2.6 遗传因素 肌肉质量和肌肉力量是肌少症最重要的评价指标,两者具有很强的遗传性,肌肉强度的遗传率为30%~85%[54-55],肌肉质量为45%~90%[56-57]。全基因组关联分析(GWAS)提供了肌肉表型的一系列潜在的候选基因,包括HK2、UMOD、MIR873、MIR876、HTR1E、COL4A2、AKAP6、SLC2A11、RYR3、MEF2C、GLYAT、TRHR、SNP、VDR、AR、CNTF、IGF、ACE、ACTN3等,提示肌少症的遗传风险跟上述基因存在强相关性[58]。miRNA构成基因调控网络的一部分,随着高通量测序技术的发展,越来越多的证据表明,大量在序列、结构、表达和功能上存在差异的miRNA分子参与了肌肉质量与力量和肌肉稳态的调节[22]。肌卫星细胞激活介导肌肉的修复和再生,研究表明,box-protein-7(PAX7)作为肌卫星细胞的重要标志基因,调节肌卫星细胞的增殖与分化,参与肌少症的发展过程。遗传因素在肌少症的发生发展中起到重要作用。

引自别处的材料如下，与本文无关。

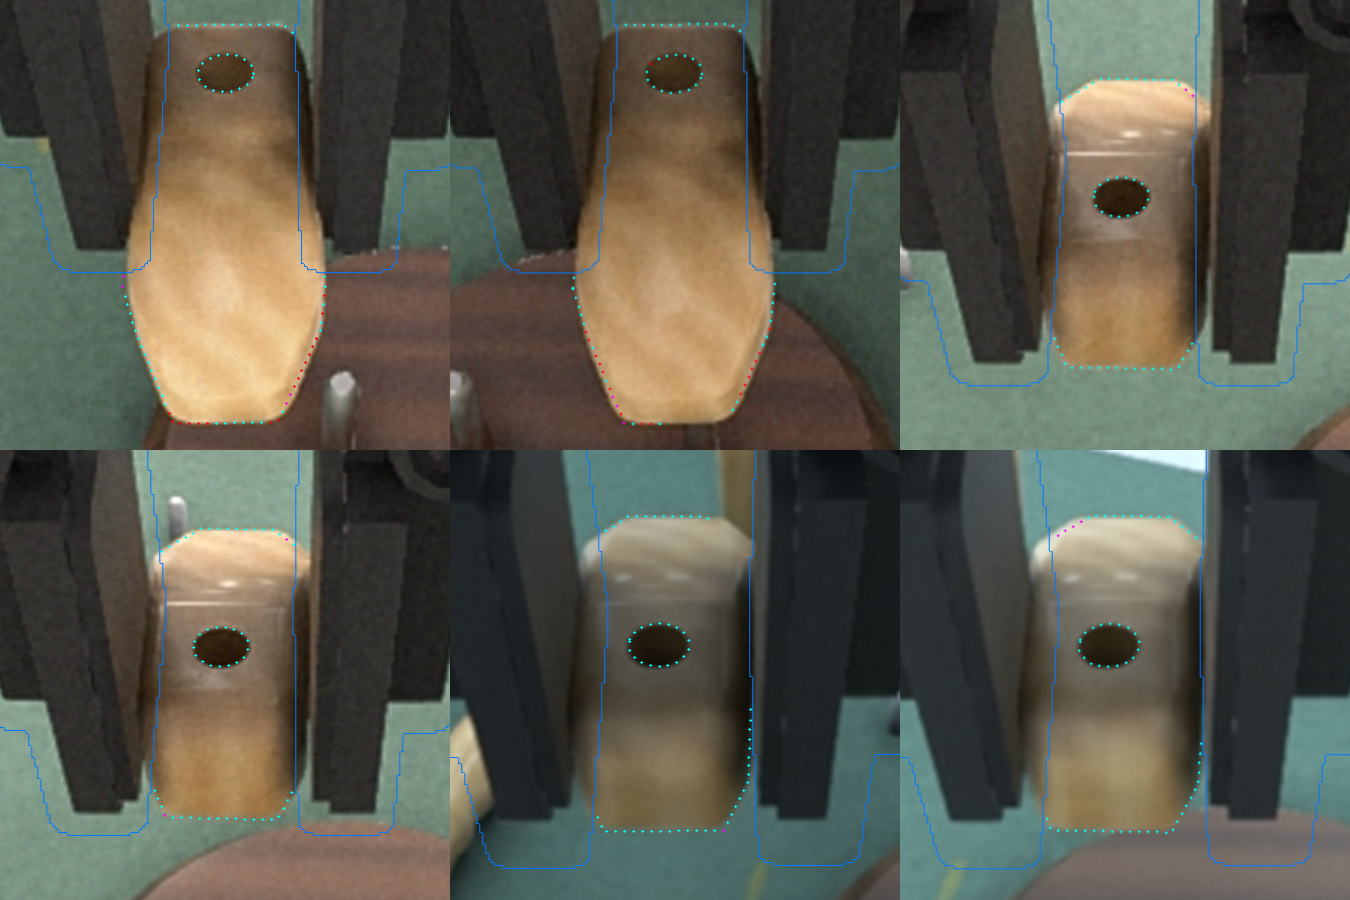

肌少症是老年人群常见疾病,本质是肌纤维数量与横截面积下降及蛋白质净降解,其发生是多因素共同作用的结果,与多种疾病和预后密切相关。EWGSOP2 2018强调,通过早期有效的干预措施,在预防、延缓、治疗甚至逆转肌少症方面有着越来越大的可能性。AWGS 2019现有的证据表明生活方式干预,特别是运动和营养补充,是治疗的主要手段。《中国老年人肌少症诊疗专家共识(2021)》[59]推荐对所有60岁以上的社区老年人进行社区医疗机构采取“筛查-评估-诊断-干预”肌少症诊断路径,并评估衰弱、跌倒、失能等不良风险,以达到尽早预防及治疗的目的。目前,除外运动处方和营养处方,许多针对肌少症治疗的药物正在研究中,包括激活素受体拮抗剂、肌生长抑制素或激活素抑制剂、雄激素受体调节剂和快速骨骼肌肌钙蛋白激活剂等,相信将来会有更多针对肌少症的治疗方法出现。